Students will be able to:

  • Define electricity.
  • Explain where we get electricity
  • Understand the relationship of current and charge to electricity.


Energy from electricity is introduced to the students. Students learn how charge, and current relate to each other. They learn how to form a circuit and which materials conduct electricity. They find that their lights, heat, toys, TVs, and other home appliances work because electricity is generated at a power plant and directed through switchboards to parts of their home.


Turn the classroom lights on and off several times to get the class's attention. What makes the light give light? That's right, electricity or electrical energy. Can you see electricity? No, you can see the product of electricity like the lights in the classroom. Can you feel electricity? Yes, lightening, wall outlets, and static can shock you and give you a jolt that you can feel. Can you smell electricity? No, it has no smell of its own. How about hearing electricity? You can hear a buzzing from some components that are powered by it, but it has no sound all by itself.

Electricity is made of little parts of an atom. Everything in the world is made of atoms. The center of an atom is called a nucleus. Inside the nucleus is a particle called a proton which has a positive charge. Around the nucleus are other particles called electrons that have a negative charge. A balanced atom has the same amount of negative electrons matched up to the number of positive protons. If an atom loses some of its electrons it will try to attract other electrons from somewhere else to balance out the protons.
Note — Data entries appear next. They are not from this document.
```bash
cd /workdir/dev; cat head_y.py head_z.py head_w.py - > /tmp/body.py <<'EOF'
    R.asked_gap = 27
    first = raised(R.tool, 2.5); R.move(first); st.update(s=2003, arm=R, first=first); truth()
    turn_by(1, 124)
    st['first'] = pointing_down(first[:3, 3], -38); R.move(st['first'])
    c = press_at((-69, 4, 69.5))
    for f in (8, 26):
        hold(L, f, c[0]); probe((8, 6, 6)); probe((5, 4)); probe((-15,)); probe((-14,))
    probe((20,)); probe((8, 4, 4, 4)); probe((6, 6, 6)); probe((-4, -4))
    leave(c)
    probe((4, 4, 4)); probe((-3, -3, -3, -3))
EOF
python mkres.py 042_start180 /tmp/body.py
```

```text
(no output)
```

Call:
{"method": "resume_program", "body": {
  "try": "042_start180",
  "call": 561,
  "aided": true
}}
The force of those electrons being drawn to the protons is called an electrical force.

When an atom has more negative electrons than positive protons, it is called a negatively charged atom or ion.  When an atom has more protons than electrons, that atom has a positive charge and is called a positive ion. Negative ions will naturally try to get rid of the extra electrons it has and send them to a positive ion. When electrons flow from a negative ion to a positive ion, that flow is called a current. Think of a game of catch. If you have a baseball mitt, you want a ball to be thrown into it. A mitt is a proton and a baseball is an electron. A boy or girl with a mitt and no baseball is a positive ion. A boy or girl with a mitt and 2 baseballs is a negative ion. When the player with the 2 baseballs throws the extra baseball to another player, that throw is like an electrical current.

Power plants burn fuels like coal and oil to create steam that spins large wheels with blades called turbines. The turbine spins a magnet and as the magnet spins, electrons are sent out for the first half of the spin and then are sent back on the second half of the spin. This motion always keeps the electrons moving in alternating directions or making and alternating current of energy. If we go back to our game of catch where you have two players with mitts and only one baseball, then the baseball has to be thrown back and forth from one mitt to the other creating a current (and a lot of fun).

So the power plant creates an alternating current of energy that travels back and forth to your home. Each home has a switchboard that directs that current to different parts of your house to power lights, cell phones, televisions, and air conditioners.


alternating current: Electric current that reverses its direction many times a second at regular intervals, typically used in power supplies. Abbreviated as AC.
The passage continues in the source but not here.